This whole conversation is bizarre but where I do agree is the loans system is completely broken.
The student loan isn’t a loan on a commercial basis, think about it. Who is going to lend an 18 year old at least £27k with zero income? Most loans are in the £45k+ region.
Then think about who is taking these loans, it’s low and middle income families. Wealthy families don’t take student loans because they can afford not to. So already the loans system is geared against low and middle income families.
Then consider where most students from low and middle income families end up, news flash, it isn’t Oxbridge or even a Russell Group university where you are significantly more likely to get a very good job at the end further stacking the odds.
Then consider the loan and the interest rate against the earnings profile of someone at the start of their career.
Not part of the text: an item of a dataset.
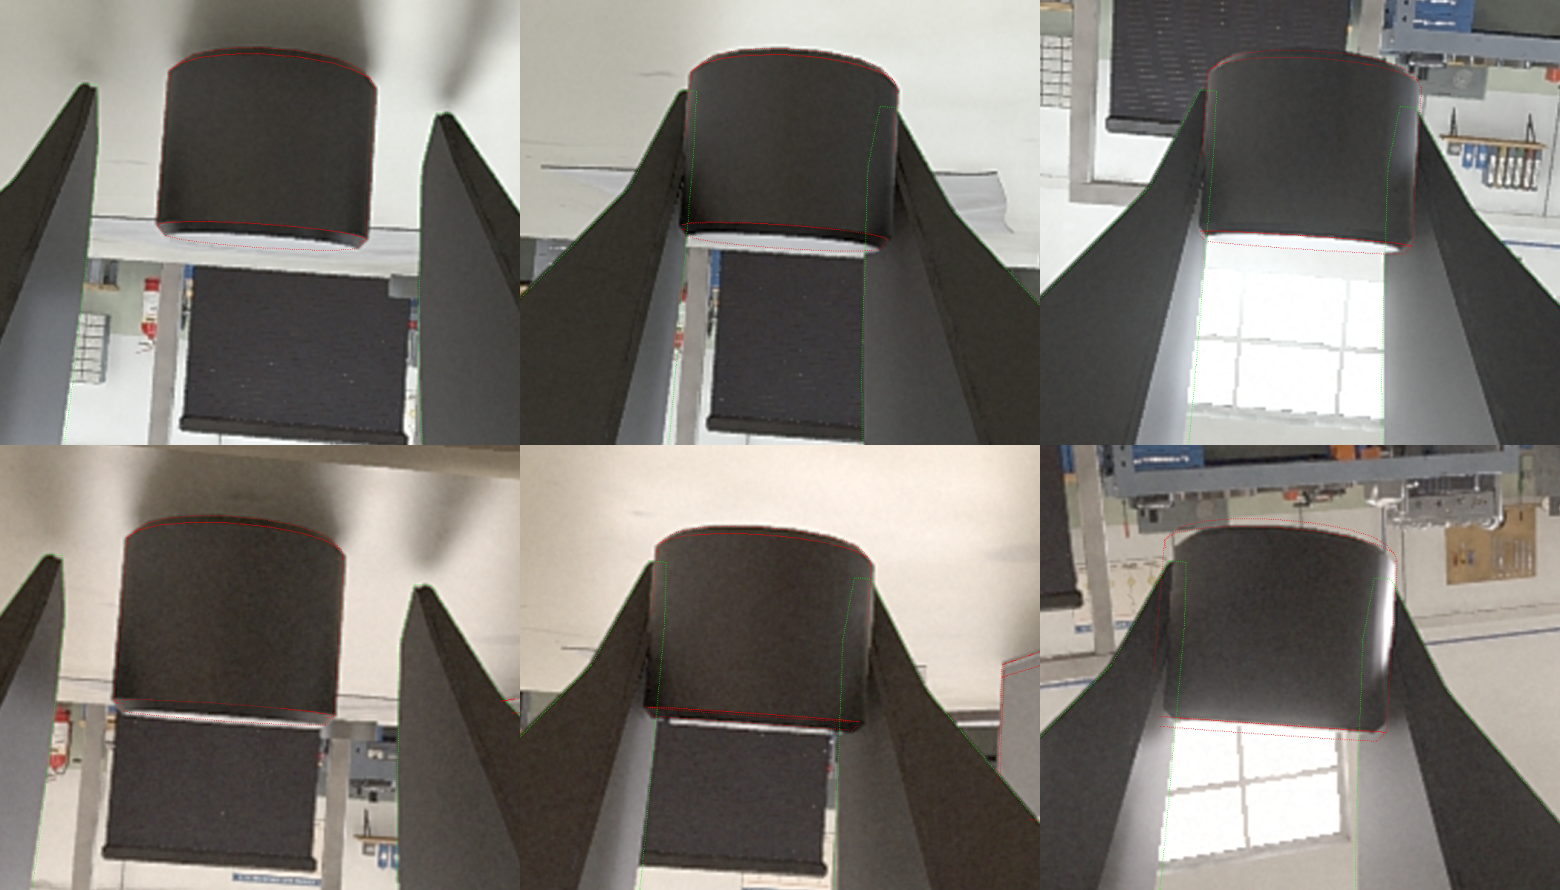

You get a graduate job on £25k, priority number 1 for most people is getting into the position of being able to get a mortgage on a house so they don’t end up in a rent trap their whole life. You’ll not really be paying any of that loan off for a few years via the salary tax at which point the ‘debt’ has grown to £10k+ from what you originally borrowed including the 3 years of accrued interest before you even graduate. You are already fighting a loosing battle against the ‘debt’.
These days it takes a couple (on a reasonable, above average but still middle income wage) almost all of their earnings power to get a a fairly average family home (remember this is after loan deductions). At which point there isn’t going to be much money left to start making overpayments to a debt which is still increasing because of the obscene interest rate. Someone who ends up as a middle earner (e.g. a nurse) will end up paying far more over their lifetime because they don’t have the means to pay it off early but also can’t grow their salary quickly enough or are not paying enough to quickly overcome the effect of the compound interest. In the end they end up paying well over the odds for their education. Low earners don’t pay anything at all and wealthy people pay the minimal amount they can.
£50k, £60k, £70k salaries are good salaries and you’ll certainly be comfortable but context is everything, if you need to live in London or the south east to earn it then it really doesn’t go that far these days and doesn’t get you the lifestyle some people make out, particularly once you have kids.
P.S. we could have had a Norway style trillion £ sovereign wealth fund but successive governments have continually sold all of the UKs revenue producing assets over the decades instead of investing and growing them. It’s got to the point now that there is nothing left but the debt generated by our low taxation ideology. But that’s another conversation.